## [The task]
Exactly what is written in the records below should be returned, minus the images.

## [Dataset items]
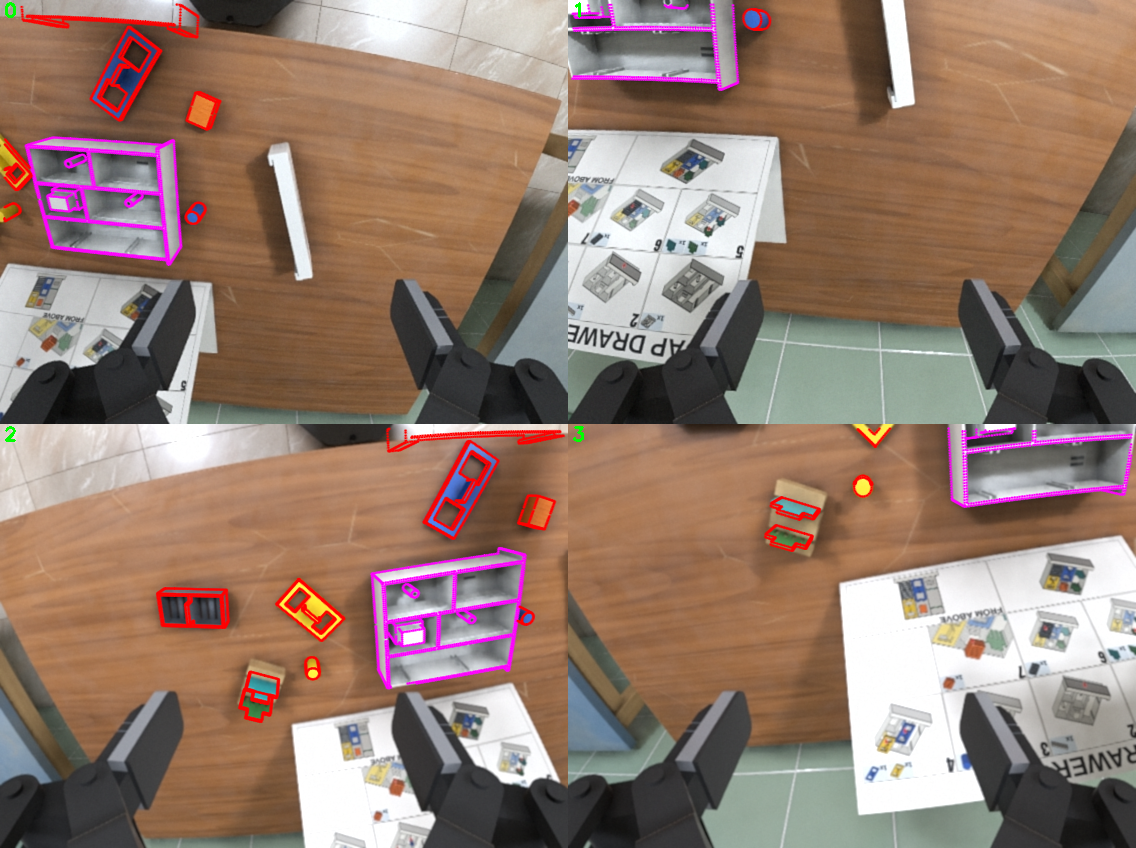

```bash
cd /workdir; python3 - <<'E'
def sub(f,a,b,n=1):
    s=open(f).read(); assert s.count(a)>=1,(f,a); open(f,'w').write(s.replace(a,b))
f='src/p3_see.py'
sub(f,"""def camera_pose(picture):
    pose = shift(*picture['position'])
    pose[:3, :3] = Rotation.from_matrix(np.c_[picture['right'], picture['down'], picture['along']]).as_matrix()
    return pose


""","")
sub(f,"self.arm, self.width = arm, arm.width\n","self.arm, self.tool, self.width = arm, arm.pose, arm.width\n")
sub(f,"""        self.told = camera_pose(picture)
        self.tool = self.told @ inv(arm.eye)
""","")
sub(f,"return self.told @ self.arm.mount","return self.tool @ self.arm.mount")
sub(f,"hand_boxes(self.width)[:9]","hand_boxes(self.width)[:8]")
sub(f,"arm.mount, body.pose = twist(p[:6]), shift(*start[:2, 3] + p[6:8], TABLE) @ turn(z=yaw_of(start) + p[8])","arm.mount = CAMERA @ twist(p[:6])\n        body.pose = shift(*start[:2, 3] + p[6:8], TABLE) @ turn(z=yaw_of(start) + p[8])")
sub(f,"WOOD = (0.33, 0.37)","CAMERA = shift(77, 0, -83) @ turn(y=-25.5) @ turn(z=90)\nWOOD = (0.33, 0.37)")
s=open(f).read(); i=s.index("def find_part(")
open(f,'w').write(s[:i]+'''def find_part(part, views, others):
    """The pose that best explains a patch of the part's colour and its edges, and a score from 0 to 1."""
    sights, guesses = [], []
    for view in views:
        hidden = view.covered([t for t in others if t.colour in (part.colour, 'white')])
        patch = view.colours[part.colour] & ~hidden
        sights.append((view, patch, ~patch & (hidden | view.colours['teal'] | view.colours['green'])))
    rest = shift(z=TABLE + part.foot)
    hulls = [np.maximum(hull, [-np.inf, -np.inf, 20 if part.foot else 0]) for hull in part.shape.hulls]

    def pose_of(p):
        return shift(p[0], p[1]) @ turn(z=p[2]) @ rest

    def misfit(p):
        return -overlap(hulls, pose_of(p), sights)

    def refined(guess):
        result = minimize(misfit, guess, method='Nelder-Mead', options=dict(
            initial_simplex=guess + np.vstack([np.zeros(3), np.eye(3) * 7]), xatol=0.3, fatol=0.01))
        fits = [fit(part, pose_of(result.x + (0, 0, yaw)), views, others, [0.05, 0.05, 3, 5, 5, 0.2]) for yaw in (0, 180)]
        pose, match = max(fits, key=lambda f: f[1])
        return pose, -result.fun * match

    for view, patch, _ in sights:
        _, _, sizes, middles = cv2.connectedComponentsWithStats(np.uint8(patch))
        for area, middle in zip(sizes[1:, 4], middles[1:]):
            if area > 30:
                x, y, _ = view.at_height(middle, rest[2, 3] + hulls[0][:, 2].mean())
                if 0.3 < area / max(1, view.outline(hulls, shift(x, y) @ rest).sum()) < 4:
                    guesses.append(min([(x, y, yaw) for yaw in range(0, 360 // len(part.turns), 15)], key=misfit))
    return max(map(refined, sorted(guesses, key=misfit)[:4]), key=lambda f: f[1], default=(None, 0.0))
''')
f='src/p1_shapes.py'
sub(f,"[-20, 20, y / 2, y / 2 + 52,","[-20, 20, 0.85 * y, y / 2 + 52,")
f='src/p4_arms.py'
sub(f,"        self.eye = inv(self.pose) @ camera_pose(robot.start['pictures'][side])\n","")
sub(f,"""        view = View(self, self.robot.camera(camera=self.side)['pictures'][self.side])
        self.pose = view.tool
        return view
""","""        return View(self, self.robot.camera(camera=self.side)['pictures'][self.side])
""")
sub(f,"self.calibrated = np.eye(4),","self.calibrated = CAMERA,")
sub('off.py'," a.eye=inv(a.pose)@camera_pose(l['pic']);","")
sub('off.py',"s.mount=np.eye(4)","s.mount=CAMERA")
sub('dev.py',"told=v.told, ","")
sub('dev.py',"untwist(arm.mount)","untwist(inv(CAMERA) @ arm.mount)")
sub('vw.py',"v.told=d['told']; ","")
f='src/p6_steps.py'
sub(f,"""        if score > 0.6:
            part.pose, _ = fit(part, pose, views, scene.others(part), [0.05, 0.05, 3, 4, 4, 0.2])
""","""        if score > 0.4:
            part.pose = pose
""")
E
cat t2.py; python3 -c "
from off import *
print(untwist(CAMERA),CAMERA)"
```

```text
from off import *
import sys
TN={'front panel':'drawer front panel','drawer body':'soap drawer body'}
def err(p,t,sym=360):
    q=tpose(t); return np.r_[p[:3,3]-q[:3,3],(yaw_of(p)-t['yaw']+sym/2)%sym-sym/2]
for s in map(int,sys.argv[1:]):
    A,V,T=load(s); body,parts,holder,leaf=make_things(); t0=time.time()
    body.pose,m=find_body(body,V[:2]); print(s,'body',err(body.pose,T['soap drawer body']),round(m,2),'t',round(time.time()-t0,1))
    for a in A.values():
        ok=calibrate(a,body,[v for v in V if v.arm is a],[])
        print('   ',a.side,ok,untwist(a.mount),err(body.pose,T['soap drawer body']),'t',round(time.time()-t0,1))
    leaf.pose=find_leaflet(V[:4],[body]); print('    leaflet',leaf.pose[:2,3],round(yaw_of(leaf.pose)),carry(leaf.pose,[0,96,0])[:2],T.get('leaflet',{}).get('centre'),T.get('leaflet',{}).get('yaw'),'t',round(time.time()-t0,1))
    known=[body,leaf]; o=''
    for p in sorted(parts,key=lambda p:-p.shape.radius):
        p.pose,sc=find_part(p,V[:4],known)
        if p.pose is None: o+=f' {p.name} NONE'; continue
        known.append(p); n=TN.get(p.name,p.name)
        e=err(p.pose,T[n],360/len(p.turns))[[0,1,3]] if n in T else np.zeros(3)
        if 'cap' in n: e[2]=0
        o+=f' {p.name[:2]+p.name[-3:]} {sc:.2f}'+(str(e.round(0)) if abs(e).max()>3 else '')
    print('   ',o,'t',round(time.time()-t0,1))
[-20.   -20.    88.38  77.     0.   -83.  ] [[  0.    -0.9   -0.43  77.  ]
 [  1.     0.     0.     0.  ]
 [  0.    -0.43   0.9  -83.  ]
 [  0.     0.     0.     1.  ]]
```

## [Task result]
```bash
cd /workdir; python3 - <<'E'
def sub(f,a,b,n=1):
    s=open(f).read(); assert s.count(a)>=1,(f,a); open(f,'w').write(s.replace(a,b))
f='src/p3_see.py'
sub(f,"""def camera_pose(picture):
    pose = shift(*picture['position'])
    pose[:3, :3] = Rotation.from_matrix(np.c_[picture['right'], picture['down'], picture['along']]).as_matrix()
    return pose


""","")
sub(f,"self.arm, self.width = arm, arm.width\n","self.arm, self.tool, self.width = arm, arm.pose, arm.width\n")
sub(f,"""        self.told = camera_pose(picture)
        self.tool = self.told @ inv(arm.eye)
""","")
sub(f,"return self.told @ self.arm.mount","return self.tool @ self.arm.mount")
sub(f,"hand_boxes(self.width)[:9]","hand_boxes(self.width)[:8]")
sub(f,"arm.mount, body.pose = twist(p[:6]), shift(*start[:2, 3] + p[6:8], TABLE) @ turn(z=yaw_of(start) + p[8])","arm.mount = CAMERA @ twist(p[:6])\n        body.pose = shift(*start[:2, 3] + p[6:8], TABLE) @ turn(z=yaw_of(start) + p[8])")
sub(f,"WOOD = (0.33, 0.37)","CAMERA = shift(77, 0, -83) @ turn(y=-25.5) @ turn(z=90)\nWOOD = (0.33, 0.37)")
s=open(f).read(); i=s.index("def find_part(")
open(f,'w').write(s[:i]+'''def find_part(part, views, others):
    """The pose that best explains a patch of the part's colour and its edges, and a score from 0 to 1."""
    sights, guesses = [], []
    for view in views:
        hidden = view.covered([t for t in others if t.colour in (part.colour, 'white')])
        patch = view.colours[part.colour] & ~hidden
        sights.append((view, patch, ~patch & (hidden | view.colours['teal'] | view.colours['green'])))
    rest = shift(z=TABLE + part.foot)
    hulls = [np.maximum(hull, [-np.inf, -np.inf, 20 if part.foot else 0]) for hull in part.shape.hulls]

    def pose_of(p):
        return shift(p[0], p[1]) @ turn(z=p[2]) @ rest

    def misfit(p):
        return -overlap(hulls, pose_of(p), sights)

    def refined(guess):
        result = minimize(misfit, guess, method='Nelder-Mead', options=dict(
            initial_simplex=guess + np.vstack([np.zeros(3), np.eye(3) * 7]), xatol=0.3, fatol=0.01))
        fits = [fit(part, pose_of(result.x + (0, 0, yaw)), views, others, [0.05, 0.05, 3, 5, 5, 0.2]) for yaw in (0, 180)]
        pose, match = max(fits, key=lambda f: f[1])
        return pose, -result.fun * match

    for view, patch, _ in sights:
        _, _, sizes, middles = cv2.connectedComponentsWithStats(np.uint8(patch))
        for area, middle in zip(sizes[1:, 4], middles[1:]):
            if area > 30:
                x, y, _ = view.at_height(middle, rest[2, 3] + hulls[0][:, 2].mean())
                if 0.3 < area / max(1, view.outline(hulls, shift(x, y) @ rest).sum()) < 4:
                    guesses.append(min([(x, y, yaw) for yaw in range(0, 360 // len(part.turns), 15)], key=misfit))
    return max(map(refined, sorted(guesses, key=misfit)[:4]), key=lambda f: f[1], default=(None, 0.0))
''')
f='src/p1_shapes.py'
sub(f,"[-20, 20, y / 2, y / 2 + 52,","[-20, 20, 0.85 * y, y / 2 + 52,")
f='src/p4_arms.py'
sub(f,"        self.eye = inv(self.pose) @ camera_pose(robot.start['pictures'][side])\n","")
sub(f,"""        view = View(self, self.robot.camera(camera=self.side)['pictures'][self.side])
        self.pose = view.tool
        return view
""","""        return View(self, self.robot.camera(camera=self.side)['pictures'][self.side])
""")
sub(f,"self.calibrated = np.eye(4),","self.calibrated = CAMERA,")
sub('off.py'," a.eye=inv(a.pose)@camera_pose(l['pic']);","")
sub('off.py',"s.mount=np.eye(4)","s.mount=CAMERA")
sub('dev.py',"told=v.told, ","")
sub('dev.py',"untwist(arm.mount)","untwist(inv(CAMERA) @ arm.mount)")
sub('vw.py',"v.told=d['told']; ","")
f='src/p6_steps.py'
sub(f,"""        if score > 0.6:
            part.pose, _ = fit(part, pose, views, scene.others(part), [0.05, 0.05, 3, 4, 4, 0.2])
""","""        if score > 0.4:
            part.pose = pose
""")
E
cat t2.py; python3 -c "
from off import *
print(untwist(CAMERA),CAMERA)"
```

```text
from off import *
import sys
TN={'front panel':'drawer front panel','drawer body':'soap drawer body'}
def err(p,t,sym=360):
    q=tpose(t); return np.r_[p[:3,3]-q[:3,3],(yaw_of(p)-t['yaw']+sym/2)%sym-sym/2]
for s in map(int,sys.argv[1:]):
    A,V,T=load(s); body,parts,holder,leaf=make_things(); t0=time.time()
    body.pose,m=find_body(body,V[:2]); print(s,'body',err(body.pose,T['soap drawer body']),round(m,2),'t',round(time.time()-t0,1))
    for a in A.values():
        ok=calibrate(a,body,[v for v in V if v.arm is a],[])
        print('   ',a.side,ok,untwist(a.mount),err(body.pose,T['soap drawer body']),'t',round(time.time()-t0,1))
    leaf.pose=find_leaflet(V[:4],[body]); print('    leaflet',leaf.pose[:2,3],round(yaw_of(leaf.pose)),carry(leaf.pose,[0,96,0])[:2],T.get('leaflet',{}).get('centre'),T.get('leaflet',{}).get('yaw'),'t',round(time.time()-t0,1))
    known=[body,leaf]; o=''
    for p in sorted(parts,key=lambda p:-p.shape.radius):
        p.pose,sc=find_part(p,V[:4],known)
        if p.pose is None: o+=f' {p.name} NONE'; continue
        known.append(p); n=TN.get(p.name,p.name)
        e=err(p.pose,T[n],360/len(p.turns))[[0,1,3]] if n in T else np.zeros(3)
        if 'cap' in n: e[2]=0
        o+=f' {p.name[:2]+p.name[-3:]} {sc:.2f}'+(str(e.round(0)) if abs(e).max()>3 else '')
    print('   ',o,'t',round(time.time()-t0,1))
[-20.   -20.    88.38  77.     0.   -83.  ] [[  0.    -0.9   -0.43  77.  ]
 [  1.     0.     0.     0.  ]
 [  0.    -0.43   0.9  -83.  ]
 [  0.     0.     0.     1.  ]]
```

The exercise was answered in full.